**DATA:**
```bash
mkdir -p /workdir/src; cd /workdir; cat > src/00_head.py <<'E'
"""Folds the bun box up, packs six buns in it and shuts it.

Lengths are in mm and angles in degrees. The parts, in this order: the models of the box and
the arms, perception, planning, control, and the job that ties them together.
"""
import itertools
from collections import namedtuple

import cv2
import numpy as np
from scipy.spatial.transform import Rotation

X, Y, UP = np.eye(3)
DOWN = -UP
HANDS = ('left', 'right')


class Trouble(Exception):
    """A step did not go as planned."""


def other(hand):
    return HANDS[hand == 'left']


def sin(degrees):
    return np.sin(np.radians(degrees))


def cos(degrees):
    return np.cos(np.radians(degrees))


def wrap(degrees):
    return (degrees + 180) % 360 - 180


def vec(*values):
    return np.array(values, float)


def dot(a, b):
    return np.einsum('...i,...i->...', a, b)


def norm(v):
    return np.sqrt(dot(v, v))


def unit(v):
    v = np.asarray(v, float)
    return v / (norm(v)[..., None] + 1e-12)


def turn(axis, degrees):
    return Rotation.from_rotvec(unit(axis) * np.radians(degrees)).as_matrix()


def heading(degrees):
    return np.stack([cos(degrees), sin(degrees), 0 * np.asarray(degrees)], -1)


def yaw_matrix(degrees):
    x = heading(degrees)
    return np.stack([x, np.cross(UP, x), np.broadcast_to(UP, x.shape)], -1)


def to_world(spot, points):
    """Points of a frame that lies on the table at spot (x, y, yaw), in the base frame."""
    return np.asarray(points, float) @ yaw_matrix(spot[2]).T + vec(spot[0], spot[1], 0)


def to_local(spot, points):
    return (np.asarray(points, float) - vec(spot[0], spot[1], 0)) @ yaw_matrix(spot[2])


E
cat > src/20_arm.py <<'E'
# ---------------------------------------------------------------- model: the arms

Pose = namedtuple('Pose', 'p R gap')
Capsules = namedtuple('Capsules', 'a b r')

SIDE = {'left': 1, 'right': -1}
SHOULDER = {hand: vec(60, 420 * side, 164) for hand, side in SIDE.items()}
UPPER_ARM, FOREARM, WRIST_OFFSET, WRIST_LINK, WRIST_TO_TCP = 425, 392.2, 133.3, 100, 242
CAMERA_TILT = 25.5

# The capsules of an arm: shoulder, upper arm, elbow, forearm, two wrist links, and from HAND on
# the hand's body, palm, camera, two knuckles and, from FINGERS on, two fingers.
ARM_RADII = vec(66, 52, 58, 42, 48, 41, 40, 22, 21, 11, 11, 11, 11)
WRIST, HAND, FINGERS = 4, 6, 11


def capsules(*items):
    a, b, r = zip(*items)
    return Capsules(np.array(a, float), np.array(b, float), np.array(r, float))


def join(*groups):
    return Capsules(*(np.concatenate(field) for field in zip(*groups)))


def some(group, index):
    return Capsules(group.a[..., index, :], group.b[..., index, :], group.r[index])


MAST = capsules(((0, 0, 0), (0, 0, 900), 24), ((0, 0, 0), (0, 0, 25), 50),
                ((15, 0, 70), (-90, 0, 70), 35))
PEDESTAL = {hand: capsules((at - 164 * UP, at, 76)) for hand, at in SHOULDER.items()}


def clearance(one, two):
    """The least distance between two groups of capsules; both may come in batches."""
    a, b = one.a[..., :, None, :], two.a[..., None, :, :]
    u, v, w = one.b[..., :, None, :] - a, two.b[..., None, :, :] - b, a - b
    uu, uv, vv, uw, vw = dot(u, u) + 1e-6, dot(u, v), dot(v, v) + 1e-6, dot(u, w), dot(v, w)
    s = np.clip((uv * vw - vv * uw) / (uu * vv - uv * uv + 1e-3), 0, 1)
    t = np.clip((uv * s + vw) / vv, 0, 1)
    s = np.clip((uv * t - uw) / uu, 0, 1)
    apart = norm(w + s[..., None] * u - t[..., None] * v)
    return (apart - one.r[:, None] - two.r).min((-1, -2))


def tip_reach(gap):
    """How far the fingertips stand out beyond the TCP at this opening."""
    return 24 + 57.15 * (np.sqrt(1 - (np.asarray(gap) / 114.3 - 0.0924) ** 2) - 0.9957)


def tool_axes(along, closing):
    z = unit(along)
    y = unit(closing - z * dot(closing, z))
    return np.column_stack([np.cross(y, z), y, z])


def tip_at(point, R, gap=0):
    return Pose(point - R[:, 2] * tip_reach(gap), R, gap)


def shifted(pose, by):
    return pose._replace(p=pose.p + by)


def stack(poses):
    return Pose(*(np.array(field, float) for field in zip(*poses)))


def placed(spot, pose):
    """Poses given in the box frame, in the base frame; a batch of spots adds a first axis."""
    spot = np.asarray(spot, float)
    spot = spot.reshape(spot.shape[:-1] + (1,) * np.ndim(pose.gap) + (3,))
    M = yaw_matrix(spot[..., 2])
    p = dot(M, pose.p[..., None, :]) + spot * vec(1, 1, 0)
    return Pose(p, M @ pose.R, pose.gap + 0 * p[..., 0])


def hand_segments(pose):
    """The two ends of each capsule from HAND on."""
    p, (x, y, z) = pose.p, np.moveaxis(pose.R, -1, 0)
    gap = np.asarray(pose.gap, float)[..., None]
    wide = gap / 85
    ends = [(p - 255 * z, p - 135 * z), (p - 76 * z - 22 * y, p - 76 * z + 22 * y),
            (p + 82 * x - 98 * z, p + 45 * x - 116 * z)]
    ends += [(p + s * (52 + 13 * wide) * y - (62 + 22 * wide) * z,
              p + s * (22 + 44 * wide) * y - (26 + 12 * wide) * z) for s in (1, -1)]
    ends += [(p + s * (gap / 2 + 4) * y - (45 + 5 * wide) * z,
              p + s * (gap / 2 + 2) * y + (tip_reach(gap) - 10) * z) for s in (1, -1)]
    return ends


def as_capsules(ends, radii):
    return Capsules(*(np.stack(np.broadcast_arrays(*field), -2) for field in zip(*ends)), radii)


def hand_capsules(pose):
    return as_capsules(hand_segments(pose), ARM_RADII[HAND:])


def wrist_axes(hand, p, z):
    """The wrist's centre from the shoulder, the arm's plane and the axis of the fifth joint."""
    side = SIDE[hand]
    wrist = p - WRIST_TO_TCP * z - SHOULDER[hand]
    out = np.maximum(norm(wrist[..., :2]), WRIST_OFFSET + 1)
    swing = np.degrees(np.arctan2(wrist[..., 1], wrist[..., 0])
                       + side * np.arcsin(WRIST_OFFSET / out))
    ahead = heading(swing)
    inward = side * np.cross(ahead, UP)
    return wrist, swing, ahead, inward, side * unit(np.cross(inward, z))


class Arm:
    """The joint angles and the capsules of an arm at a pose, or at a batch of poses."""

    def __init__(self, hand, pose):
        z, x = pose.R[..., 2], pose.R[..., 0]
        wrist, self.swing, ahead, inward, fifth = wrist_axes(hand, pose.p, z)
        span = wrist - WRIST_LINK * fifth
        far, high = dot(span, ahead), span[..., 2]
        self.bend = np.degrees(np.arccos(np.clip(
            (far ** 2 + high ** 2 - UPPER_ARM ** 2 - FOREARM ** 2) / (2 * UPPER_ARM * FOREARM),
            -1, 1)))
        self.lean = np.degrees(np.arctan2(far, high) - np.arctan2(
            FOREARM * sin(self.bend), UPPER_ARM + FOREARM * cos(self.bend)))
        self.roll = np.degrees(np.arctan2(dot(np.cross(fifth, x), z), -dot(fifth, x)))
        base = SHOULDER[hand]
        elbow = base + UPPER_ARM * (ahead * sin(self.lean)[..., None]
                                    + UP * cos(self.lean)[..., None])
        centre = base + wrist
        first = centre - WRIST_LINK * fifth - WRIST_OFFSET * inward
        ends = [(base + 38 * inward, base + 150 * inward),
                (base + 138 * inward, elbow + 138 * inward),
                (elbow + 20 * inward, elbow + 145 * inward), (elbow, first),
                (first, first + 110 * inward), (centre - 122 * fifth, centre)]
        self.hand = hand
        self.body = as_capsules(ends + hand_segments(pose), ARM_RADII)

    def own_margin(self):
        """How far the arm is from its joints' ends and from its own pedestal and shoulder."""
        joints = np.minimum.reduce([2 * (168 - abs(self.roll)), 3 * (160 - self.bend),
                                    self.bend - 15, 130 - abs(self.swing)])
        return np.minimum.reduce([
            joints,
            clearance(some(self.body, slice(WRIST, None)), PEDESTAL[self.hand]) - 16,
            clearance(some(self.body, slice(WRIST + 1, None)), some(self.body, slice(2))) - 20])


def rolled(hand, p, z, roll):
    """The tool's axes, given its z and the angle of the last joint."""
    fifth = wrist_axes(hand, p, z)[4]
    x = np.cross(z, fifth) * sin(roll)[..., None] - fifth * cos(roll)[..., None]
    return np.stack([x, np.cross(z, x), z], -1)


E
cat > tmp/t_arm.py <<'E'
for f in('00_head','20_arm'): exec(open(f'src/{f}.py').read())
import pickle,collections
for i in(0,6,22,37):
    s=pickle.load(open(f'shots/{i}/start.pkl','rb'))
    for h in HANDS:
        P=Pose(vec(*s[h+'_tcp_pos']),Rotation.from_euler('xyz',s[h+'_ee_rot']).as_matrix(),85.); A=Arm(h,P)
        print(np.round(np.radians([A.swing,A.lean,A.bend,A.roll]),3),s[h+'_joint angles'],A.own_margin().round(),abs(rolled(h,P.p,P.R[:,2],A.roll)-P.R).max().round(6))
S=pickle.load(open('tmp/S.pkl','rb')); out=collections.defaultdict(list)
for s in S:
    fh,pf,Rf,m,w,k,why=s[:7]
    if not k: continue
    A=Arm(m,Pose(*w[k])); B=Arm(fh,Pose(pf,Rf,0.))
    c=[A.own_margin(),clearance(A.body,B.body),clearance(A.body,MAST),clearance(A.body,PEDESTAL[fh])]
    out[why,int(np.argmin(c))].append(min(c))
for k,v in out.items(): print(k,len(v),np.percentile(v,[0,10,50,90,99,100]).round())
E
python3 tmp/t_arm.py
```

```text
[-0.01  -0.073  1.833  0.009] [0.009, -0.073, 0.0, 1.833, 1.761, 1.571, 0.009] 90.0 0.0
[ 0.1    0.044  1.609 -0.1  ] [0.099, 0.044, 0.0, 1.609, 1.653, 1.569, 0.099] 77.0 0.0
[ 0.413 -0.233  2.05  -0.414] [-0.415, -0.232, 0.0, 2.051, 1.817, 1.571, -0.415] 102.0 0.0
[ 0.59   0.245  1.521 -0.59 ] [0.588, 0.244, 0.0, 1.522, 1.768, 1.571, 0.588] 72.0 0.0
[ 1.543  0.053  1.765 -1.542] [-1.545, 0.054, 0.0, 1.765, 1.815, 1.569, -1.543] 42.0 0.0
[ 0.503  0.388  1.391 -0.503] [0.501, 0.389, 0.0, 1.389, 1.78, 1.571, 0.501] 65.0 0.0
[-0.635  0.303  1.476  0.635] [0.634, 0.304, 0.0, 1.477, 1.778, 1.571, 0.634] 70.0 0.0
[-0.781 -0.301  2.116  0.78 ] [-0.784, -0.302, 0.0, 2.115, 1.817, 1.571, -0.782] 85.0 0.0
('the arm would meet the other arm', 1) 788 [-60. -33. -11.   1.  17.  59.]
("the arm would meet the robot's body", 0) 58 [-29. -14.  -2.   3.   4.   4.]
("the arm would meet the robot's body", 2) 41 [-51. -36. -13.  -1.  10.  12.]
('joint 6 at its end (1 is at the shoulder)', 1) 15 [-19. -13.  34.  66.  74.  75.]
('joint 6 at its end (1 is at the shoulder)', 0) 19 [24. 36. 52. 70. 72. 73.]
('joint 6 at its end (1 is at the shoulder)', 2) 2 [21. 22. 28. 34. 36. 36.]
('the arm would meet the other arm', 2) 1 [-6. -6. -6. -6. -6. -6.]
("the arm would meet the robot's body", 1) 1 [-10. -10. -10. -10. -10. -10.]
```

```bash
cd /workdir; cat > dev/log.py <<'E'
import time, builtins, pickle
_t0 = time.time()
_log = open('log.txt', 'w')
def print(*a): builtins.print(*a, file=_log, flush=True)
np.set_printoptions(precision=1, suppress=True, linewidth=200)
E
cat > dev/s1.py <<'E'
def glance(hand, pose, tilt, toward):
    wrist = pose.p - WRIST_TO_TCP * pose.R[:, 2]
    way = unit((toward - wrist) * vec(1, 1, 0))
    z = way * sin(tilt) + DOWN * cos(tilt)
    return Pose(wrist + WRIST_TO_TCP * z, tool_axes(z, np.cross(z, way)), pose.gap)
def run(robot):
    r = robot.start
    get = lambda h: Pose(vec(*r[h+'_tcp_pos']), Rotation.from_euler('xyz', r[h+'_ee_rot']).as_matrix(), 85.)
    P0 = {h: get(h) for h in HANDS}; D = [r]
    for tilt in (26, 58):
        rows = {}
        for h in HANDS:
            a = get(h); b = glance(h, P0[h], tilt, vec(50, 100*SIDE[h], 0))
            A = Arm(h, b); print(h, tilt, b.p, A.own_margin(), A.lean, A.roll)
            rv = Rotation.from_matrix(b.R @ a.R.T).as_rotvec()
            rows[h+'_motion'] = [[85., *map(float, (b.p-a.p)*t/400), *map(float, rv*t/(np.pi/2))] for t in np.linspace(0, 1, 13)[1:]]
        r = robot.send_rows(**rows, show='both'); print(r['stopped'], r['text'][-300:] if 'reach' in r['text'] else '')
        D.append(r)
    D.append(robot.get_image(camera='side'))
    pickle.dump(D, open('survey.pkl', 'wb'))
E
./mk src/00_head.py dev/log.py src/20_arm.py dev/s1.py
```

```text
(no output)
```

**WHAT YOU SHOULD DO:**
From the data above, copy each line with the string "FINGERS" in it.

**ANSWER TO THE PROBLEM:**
# the hand's body, palm, camera, two knuckles and, from FINGERS on, two fingers.
WRIST, HAND, FINGERS = 4, 6, 11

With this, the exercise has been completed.